Soon, he’d atone for his packmate’s pain.

Chapter Four

Awareness came swiftly
to Sylvia and on its heels, agony. The pain staggered her, slithering through her mind, squeezing until her world narrowed to a sliver of existence. Slow breath in, exhale out.

“Interesting. The bone fractures in her leg started healing before we x-rayed it. See here. Knitting together.”

Murmurs of agreement came from two other men to her left.

A scream built in her throat, fighting for release. She silenced it through sheer determination. Blackness surrounded her as she refused to open her eyes. Not yet.

“What about her hand? The guard shattered it,” another voice asked.

A near-silent whimper escaped her lips as her attention focused on the hand in question. Moving it proved impossible. She couldn’t even twitch her fingers.

What had they done to her?

A third voice chimed in, “No healing yet on the hand. Perhaps her body does prioritize. Leg is needed for escape if wounded. Hand, not as important.”

Fuck you!
she screamed in her mind, trying hard not to pant in pain.

“Hey, remember what we talked about yesterday? Well, I’m doing it. I’m inviting a friend over tonight. See if Amy is up for it.”

The shift in conversation startled her. Weren’t they discussing her injuries, the ones they gave her?

“No! Really? Does your friend already know?”

“Yep, she’s all for it. Said she can’t wait to fuck me and Amy.”

“Damn. You better give us details tomorrow. Better yet, see if you can get pictures.”

Rage swept through her as they laughed. Sylvia tuned them out before she lost complete control and attacked them, hurt or not. They discussed their personal lives while she laid here broken as if she meant nothing. She didn’t even warrant a full conversation.
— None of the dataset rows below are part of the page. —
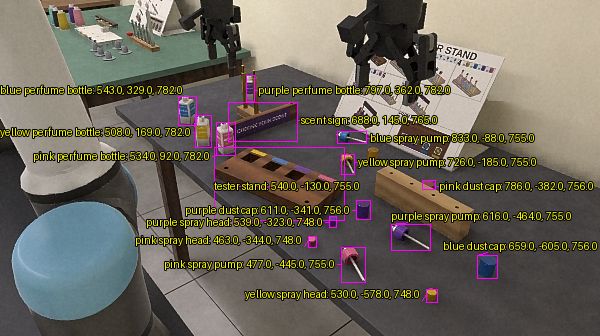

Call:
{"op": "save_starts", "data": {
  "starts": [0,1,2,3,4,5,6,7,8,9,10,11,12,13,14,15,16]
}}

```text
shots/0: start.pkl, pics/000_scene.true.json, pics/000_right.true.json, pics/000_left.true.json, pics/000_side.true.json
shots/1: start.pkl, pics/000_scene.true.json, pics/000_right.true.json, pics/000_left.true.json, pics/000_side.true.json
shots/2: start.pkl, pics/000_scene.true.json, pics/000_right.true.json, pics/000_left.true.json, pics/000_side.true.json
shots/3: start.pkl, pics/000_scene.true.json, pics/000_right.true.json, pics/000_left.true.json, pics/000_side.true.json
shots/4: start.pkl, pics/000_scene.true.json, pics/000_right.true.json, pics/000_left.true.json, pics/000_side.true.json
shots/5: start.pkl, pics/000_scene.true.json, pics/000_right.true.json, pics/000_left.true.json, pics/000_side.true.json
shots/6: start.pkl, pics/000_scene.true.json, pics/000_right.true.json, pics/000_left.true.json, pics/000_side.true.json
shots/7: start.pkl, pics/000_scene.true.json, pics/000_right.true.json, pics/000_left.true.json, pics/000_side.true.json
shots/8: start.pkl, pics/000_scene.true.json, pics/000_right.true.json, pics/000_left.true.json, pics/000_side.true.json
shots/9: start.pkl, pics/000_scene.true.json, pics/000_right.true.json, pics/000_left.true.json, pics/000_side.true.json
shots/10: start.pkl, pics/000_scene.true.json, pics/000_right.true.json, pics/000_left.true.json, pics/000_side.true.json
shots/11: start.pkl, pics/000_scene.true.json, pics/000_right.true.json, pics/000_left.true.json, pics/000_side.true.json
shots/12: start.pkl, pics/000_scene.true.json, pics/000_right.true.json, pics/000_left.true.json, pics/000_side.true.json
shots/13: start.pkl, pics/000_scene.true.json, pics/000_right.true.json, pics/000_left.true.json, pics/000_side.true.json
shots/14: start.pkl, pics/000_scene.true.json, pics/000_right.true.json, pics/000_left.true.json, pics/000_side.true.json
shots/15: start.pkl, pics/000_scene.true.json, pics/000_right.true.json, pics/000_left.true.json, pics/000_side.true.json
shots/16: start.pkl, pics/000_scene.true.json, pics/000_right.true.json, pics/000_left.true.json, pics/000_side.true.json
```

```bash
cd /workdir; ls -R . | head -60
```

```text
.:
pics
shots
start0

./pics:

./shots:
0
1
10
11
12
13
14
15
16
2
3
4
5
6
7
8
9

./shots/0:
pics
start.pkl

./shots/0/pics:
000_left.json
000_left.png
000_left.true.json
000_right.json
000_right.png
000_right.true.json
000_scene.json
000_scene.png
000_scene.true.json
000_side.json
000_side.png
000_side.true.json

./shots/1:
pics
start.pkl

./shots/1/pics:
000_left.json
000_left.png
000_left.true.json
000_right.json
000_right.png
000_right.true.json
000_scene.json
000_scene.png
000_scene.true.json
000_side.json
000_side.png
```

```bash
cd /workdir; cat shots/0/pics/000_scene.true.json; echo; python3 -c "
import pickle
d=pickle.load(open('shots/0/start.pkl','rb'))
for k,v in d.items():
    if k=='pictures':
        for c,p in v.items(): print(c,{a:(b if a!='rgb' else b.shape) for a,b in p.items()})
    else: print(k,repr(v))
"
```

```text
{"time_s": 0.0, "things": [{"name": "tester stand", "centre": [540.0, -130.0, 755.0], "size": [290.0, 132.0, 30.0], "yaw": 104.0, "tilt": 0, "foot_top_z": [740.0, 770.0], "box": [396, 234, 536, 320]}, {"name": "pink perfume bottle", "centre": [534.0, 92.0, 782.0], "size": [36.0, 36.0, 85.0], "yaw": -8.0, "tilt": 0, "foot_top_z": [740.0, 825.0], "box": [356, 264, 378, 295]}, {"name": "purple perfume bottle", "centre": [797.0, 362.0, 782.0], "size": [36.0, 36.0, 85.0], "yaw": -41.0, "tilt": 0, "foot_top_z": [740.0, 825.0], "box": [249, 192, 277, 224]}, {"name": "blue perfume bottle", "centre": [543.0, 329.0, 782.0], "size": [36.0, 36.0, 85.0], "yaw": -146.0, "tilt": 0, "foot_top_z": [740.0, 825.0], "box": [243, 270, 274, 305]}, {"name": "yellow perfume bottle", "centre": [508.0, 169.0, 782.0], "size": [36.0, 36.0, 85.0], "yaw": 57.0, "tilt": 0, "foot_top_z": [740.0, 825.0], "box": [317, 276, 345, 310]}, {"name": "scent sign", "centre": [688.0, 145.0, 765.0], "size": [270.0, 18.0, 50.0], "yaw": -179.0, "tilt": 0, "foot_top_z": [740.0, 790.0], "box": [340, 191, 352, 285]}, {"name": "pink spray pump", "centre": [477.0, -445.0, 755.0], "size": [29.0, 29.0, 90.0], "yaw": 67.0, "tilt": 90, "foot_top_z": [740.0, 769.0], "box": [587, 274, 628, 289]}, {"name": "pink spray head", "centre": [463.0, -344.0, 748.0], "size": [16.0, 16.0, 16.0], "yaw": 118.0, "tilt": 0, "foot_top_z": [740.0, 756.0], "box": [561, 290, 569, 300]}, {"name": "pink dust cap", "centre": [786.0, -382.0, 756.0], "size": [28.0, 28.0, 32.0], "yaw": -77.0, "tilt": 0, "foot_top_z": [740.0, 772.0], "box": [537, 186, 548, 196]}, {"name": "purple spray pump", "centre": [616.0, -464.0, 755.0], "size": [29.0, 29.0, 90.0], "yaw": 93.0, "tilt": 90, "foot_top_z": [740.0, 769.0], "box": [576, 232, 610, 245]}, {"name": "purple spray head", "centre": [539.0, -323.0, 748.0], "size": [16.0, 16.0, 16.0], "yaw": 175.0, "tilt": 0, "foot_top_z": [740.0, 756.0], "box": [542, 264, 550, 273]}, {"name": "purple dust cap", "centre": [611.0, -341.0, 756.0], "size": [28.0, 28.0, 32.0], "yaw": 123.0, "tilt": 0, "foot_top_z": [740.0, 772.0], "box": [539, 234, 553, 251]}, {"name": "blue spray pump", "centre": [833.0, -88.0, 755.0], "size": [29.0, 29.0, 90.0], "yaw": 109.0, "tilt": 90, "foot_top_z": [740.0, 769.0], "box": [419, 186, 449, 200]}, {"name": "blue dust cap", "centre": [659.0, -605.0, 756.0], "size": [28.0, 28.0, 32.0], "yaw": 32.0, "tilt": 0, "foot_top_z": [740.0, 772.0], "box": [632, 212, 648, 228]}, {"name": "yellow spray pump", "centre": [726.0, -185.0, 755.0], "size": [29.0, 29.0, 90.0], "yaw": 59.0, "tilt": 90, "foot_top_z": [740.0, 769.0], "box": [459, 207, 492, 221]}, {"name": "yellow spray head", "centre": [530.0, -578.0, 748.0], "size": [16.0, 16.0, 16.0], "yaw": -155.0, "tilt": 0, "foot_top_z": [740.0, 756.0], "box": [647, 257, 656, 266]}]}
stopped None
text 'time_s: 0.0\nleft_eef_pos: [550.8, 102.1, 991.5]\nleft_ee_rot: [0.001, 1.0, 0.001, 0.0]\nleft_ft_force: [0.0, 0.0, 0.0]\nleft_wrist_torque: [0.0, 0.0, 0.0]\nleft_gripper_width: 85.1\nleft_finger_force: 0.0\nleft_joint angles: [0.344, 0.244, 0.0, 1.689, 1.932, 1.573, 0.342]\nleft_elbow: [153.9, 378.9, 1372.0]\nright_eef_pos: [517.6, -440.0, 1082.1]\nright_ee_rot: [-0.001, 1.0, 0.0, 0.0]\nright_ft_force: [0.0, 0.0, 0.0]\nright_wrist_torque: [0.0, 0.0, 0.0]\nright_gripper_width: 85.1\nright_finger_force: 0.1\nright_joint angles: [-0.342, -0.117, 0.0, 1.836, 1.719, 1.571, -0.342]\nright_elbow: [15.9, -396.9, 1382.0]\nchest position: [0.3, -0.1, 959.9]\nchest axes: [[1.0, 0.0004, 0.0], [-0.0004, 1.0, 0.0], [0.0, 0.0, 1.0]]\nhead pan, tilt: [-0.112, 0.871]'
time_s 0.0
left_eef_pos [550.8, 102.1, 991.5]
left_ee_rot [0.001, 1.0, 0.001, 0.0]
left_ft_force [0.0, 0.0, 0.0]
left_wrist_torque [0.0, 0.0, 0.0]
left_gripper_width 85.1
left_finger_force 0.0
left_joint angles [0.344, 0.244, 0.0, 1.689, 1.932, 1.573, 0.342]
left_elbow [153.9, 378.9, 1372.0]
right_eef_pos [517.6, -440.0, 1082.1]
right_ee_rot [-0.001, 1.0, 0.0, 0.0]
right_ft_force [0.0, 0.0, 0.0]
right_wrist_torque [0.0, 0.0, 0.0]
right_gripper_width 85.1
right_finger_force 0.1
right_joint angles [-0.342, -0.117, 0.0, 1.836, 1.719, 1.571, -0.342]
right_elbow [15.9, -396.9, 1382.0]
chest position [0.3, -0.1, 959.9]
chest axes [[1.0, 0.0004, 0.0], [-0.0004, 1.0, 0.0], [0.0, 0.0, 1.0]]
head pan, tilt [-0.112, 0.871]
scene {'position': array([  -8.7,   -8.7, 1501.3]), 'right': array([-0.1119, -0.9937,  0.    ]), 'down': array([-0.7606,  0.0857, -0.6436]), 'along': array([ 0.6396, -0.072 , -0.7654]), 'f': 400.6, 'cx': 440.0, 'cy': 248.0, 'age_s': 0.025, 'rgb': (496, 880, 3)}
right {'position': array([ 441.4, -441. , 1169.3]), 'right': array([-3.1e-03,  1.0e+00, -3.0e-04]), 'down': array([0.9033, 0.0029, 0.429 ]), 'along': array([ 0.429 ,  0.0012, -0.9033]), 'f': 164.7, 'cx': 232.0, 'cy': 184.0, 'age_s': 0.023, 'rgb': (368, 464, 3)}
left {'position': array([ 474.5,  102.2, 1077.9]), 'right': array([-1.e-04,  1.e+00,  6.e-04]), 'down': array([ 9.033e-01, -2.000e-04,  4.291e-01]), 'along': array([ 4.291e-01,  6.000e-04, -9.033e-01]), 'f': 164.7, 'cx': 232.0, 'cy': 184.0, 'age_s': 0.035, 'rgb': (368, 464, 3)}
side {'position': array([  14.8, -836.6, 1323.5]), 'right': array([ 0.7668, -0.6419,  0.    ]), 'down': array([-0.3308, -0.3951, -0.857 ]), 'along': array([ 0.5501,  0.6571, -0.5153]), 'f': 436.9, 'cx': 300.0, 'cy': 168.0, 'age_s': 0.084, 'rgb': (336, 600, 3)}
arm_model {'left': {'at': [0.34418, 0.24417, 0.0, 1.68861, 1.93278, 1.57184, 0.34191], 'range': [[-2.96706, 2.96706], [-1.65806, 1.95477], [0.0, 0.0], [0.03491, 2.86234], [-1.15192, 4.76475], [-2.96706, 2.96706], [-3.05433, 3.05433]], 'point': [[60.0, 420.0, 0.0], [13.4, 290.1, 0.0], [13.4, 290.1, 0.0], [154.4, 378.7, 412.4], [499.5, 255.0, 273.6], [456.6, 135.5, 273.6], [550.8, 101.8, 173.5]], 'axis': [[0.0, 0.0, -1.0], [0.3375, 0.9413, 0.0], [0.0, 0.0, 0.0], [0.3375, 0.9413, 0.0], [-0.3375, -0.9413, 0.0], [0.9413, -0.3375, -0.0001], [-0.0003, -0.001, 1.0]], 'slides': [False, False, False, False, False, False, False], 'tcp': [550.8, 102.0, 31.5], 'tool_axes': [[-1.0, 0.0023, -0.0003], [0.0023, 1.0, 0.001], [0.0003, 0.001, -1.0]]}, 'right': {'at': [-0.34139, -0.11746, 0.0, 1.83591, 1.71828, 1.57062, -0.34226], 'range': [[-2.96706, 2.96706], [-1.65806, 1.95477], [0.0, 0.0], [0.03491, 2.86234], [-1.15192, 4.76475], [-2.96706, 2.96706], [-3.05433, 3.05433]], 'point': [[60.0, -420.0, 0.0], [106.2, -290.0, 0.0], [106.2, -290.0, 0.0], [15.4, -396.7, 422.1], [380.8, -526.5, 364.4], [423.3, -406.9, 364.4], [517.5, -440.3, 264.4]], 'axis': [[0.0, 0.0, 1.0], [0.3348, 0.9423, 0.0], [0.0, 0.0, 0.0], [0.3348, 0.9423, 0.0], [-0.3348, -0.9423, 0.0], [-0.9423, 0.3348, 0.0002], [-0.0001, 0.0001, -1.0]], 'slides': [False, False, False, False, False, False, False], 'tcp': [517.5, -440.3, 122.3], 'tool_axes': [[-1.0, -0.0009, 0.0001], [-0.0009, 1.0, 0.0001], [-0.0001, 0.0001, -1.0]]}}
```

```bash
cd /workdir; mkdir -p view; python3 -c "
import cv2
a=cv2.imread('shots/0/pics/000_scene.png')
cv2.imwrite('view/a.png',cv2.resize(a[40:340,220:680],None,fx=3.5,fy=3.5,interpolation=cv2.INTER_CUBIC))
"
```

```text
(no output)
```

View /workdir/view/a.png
An unsteady inhale followed by a shaky exhale as she strived for calm. Torture she could handle. The pure hatred, though, was harder to rein in.

Emotions contained and sectioned off as useless, she focused her hearing to the right. Faint breathing indicated two other people. Possibly male and facing away from her. A few moments passed with no other sounds.

Five men in total then. On a good day, these odds would’ve made her laugh.

This was not a good day.

Taking a chance, she cracked open her eyes just enough to view the room. Somehow she had missed one person. The scientist who had drugged her. He stood at the foot of her metal bed.

Silent and watchful. Lethal. The coldness in his eyes chilled her. His attention, however, wasn’t on her. He focused on the other men, the three to the left.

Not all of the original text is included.